Friday, June 7, 2013

158: Hush



ENTRY 158: Hush

Capture is worse than death, in many ways. There’s not a lot that can be done to an ego after death. Of course, these days death is cheaper than ever—and with cortical stacks, an unfriendly can dismantle you a thousand ways and still have a back-up copy to play with.

Interrogation techniques have come a long way. Physical torture, sleep deprivation, all the “enhanced interrogation” techniques are primitive, generally counterproductive, and with no guarantee of results—no matter how unpleasant your preferred method is, there’s never any way of knowing that you’ve got the truth out of somebody, because after suffering enough an ego will say anything—do anything—to make it stop. They’ll repeat back what you want to hear. They’ll read what you want them to read in front of the camera. All to make it go away.

For some people, that’s enough. For the rest, things get clinical. Statistics and biometrics (or psychometrics, for synthmorphs) are still the preferred “soft” methods; “hard” interrogations skip the foreplay and go straight to brainhacking, but not everyone has the skill and tech for that. Torture may be cathartic to the sadist’s soul, but ultimately useless, often distorting and degrading the very memories they seek to uncover. Statistical interrogation involves simply getting the subject to talk, and continue to talk. Their speech (or text signal) is recorded and analyzed, compared against their metrics, weighted with probabilities; new questions are asked. The more they talk, even if it has nothing to do with the subject of interest, the more data they feed into the machines. In time, after the database is built up enough, they won’t even need you to speak. They’ll ask the questions, and your reactions will be enough to tell them what they want to know. It’s a science, and it isn’t perfect, but it’s close enough. The software is free, anybody can download it off the Mesh.

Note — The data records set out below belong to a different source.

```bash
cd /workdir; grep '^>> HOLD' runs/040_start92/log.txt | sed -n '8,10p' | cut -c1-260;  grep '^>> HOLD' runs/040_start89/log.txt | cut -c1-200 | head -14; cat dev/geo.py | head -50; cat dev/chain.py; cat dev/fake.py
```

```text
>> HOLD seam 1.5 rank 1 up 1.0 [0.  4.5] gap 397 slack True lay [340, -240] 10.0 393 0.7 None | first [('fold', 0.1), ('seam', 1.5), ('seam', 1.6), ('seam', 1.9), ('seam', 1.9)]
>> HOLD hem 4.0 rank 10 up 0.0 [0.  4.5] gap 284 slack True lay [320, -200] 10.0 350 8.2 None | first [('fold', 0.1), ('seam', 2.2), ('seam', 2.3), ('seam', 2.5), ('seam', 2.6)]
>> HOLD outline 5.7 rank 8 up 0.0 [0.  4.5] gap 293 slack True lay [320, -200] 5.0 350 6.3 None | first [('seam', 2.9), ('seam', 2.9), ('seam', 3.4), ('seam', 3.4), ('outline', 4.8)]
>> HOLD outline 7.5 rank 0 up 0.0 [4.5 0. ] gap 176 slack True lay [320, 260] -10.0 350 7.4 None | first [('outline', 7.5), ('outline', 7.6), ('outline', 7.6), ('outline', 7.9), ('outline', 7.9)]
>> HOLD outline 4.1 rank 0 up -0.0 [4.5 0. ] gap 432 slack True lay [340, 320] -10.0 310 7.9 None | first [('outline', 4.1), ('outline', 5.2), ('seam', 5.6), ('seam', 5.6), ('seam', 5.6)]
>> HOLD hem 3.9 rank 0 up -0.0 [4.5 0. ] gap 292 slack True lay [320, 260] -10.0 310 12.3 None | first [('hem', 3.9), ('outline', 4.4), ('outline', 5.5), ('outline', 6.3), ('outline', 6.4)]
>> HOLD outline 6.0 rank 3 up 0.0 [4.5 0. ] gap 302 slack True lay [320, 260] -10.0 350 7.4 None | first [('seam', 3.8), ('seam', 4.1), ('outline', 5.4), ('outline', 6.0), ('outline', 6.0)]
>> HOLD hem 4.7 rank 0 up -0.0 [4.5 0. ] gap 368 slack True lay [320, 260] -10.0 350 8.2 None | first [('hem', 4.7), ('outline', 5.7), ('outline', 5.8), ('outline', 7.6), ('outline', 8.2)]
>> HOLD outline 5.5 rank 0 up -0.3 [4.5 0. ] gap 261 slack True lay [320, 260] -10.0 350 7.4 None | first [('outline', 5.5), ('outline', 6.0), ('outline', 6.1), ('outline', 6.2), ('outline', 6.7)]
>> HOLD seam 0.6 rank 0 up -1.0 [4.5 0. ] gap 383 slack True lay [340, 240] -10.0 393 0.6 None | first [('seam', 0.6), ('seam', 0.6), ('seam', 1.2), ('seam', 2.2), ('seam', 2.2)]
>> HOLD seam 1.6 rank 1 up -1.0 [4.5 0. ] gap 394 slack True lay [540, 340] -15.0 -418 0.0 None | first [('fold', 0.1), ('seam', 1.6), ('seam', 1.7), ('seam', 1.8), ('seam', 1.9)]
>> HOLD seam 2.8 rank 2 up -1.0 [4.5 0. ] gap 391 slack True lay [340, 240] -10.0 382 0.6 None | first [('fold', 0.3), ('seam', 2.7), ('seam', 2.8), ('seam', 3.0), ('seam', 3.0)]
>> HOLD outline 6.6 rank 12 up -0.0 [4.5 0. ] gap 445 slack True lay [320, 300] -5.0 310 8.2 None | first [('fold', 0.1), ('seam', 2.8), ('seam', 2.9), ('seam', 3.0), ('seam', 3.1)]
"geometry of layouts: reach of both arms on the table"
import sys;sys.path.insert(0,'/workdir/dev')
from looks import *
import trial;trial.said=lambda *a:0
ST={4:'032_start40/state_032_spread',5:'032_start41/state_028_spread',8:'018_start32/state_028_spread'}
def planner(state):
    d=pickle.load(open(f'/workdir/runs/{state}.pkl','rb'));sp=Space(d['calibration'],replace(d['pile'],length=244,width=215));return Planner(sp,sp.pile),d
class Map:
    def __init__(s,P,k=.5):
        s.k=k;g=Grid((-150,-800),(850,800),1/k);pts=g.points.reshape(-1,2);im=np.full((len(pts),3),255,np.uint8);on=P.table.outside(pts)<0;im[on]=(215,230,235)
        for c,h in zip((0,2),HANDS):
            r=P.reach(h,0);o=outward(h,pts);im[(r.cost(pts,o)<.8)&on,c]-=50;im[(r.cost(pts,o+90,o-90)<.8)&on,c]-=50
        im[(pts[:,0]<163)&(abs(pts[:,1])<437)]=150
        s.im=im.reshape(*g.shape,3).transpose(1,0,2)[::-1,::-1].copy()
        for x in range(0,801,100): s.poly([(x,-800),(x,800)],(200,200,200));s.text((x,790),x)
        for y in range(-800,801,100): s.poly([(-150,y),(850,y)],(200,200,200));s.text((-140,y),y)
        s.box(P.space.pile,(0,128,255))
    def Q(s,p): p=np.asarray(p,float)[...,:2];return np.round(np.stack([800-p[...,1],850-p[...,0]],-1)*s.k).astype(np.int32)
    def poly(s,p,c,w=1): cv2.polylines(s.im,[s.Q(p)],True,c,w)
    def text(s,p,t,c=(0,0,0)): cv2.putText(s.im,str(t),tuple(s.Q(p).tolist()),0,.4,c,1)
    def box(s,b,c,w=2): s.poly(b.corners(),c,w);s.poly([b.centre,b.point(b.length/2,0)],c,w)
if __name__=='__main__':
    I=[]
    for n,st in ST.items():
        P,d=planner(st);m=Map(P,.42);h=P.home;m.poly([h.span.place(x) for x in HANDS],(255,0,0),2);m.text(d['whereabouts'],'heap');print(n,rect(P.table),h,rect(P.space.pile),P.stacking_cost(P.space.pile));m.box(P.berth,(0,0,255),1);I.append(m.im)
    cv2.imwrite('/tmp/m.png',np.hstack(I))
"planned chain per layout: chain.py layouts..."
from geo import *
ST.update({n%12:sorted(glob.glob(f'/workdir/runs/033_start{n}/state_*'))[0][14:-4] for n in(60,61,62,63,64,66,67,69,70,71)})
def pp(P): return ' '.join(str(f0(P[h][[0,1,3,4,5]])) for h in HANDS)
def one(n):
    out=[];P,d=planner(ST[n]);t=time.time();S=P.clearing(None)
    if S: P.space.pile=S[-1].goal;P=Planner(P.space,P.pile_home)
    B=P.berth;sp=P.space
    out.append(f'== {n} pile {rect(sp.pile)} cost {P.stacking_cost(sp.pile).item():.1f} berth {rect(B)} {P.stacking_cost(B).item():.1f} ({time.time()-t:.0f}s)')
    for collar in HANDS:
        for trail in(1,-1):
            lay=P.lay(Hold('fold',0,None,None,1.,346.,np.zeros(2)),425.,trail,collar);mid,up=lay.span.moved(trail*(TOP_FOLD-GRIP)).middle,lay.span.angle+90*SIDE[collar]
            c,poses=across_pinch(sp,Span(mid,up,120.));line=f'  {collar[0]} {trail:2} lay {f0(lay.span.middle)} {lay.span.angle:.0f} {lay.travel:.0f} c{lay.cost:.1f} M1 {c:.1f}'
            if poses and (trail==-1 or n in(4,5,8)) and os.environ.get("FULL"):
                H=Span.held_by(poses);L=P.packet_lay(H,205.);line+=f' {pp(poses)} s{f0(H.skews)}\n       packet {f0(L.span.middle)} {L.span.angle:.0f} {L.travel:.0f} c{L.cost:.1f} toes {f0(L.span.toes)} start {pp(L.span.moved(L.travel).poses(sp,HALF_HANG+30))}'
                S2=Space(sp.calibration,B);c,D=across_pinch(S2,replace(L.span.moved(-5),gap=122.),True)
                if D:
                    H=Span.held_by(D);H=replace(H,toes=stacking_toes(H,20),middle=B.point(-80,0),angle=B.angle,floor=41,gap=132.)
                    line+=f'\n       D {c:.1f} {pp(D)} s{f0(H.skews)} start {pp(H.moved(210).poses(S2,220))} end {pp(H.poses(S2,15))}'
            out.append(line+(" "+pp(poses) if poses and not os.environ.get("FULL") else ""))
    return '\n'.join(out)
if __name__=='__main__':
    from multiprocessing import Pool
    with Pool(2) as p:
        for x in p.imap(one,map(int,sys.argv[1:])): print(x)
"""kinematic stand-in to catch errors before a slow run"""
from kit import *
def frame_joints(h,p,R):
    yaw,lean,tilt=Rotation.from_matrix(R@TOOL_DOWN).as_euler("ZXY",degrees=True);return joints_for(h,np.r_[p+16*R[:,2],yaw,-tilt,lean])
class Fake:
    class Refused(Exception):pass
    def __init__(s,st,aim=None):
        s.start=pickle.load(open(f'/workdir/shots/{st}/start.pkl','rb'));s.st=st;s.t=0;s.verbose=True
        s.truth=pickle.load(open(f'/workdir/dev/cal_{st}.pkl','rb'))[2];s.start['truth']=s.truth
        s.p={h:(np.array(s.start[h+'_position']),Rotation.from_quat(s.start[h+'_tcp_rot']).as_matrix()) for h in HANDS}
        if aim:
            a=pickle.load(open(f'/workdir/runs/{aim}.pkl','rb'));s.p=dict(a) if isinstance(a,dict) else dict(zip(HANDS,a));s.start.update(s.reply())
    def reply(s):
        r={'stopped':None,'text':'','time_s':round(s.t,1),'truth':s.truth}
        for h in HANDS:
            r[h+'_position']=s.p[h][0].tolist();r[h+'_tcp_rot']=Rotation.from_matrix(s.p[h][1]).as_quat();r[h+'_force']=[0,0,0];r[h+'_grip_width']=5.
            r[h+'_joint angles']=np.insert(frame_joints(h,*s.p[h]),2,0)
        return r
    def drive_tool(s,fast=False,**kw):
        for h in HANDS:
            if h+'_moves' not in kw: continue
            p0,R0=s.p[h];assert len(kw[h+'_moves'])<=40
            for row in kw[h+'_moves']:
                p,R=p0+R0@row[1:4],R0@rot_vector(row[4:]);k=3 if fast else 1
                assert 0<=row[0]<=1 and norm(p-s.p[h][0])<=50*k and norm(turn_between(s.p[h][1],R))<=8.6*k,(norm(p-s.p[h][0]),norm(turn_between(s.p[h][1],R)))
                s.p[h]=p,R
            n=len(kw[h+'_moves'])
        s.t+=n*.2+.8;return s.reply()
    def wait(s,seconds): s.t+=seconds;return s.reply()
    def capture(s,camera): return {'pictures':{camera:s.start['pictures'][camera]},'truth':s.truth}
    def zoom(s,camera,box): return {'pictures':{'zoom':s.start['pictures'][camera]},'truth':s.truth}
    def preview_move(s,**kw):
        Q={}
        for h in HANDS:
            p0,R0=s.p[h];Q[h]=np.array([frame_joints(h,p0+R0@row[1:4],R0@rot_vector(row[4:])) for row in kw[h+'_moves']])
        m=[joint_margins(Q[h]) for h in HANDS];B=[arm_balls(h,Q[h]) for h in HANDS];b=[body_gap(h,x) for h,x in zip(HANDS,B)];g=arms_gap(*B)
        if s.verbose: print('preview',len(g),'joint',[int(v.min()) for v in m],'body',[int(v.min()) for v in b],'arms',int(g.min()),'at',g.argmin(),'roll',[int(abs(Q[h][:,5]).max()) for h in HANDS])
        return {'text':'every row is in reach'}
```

Organizations whose employees are likely targets of capture and interrogation know the risks, and at some point they take their people aside and give them a sit-down talk on the realities of it. Instructions differ at this point; compassionate employers tell them to spill everything immediately, less compassionate agencies offer a variety of self-destruct implants. Realistic employers stress only the possibility of holding out as long as possible; for soft interrogations, this means screwing with the data that the sensors and software are getting. Garbage in, garbage out. The preferred option for those that can afford it is Hush.

Hush Mechanics

Type
Application
Duration
Addiction Modifier
Addiction Type
Cost
Nano/
Narcoalgorithm
INH, O
Special
+0
Mental
High

Hush is a narcoalgorithm and nanodrug that institutes a controlled form of neural damage which causes the user to operate under the delusion that whatever they say is the truth. The user is under no compulsion from the drug to give out information, but at the same time any statement they make they will perceive as true, no matter how false or ridiculous it may actually be—even if the subject had intended to make a false statement, in the process of making it they will become absolutely convinced of its truth. As the subject never gives off the signals that indicate lying to interrogation software, “soft” interrogation becomes exceedingly more difficult against the subject (-30 modifier to Interrogation tests). The effects of Hush are permanent, though they may be removed with psychosurgery. At the gamemaster’s discretion, cognitive dissonance from the subject believing too many contrary “facts” may cause additional mental stress to the Hush user.